Un sujet fiscal : La réforme allemande du droit de succession : nouvelles limites

Le 9 novembre 2016 a été promulguée la nouvelle loi allemande sur le droit de successions et les donations d’entreprises (Erbschaftsteuergesetz) avec effet rétrospectif à compter du 1er Juillet 2016.

Cet article fait suite à notre dernier article sur le projet de réforme dans la French Newsletter N° 15 (Novembre 2016).

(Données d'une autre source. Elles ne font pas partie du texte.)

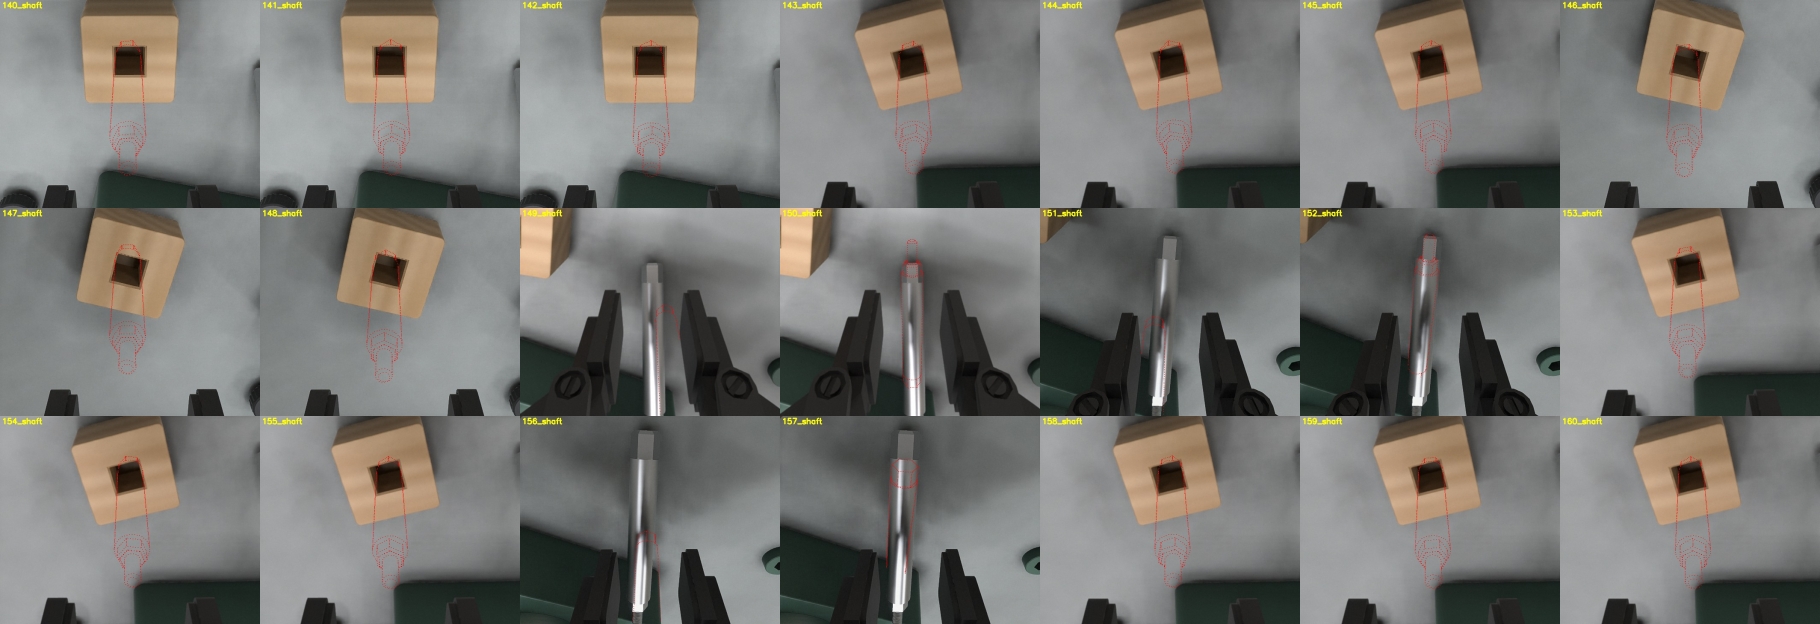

Après plusieurs années de fortes discussions qui ont suivi la jurisprudence de la Cour constitutionnelle fédérale (Bundesverfassungsgericht), la nouvelle loi allemande sur le droit de successions et les donations d’entreprises (Erbschaftsteuergesetz) a été publiée en fin d’année 2016. Cette loi a pour but de réduire les inégalités entre entreprises à petit patrimoine et à gros patrimoine (plus de 26 millions d’euros) lors de l’héritage ou du don. Les nouvelles règles visent à empêcher l’accès injustifié aux avantages fiscaux et limitent également les possibilités d’évasion fiscale lors de la succession.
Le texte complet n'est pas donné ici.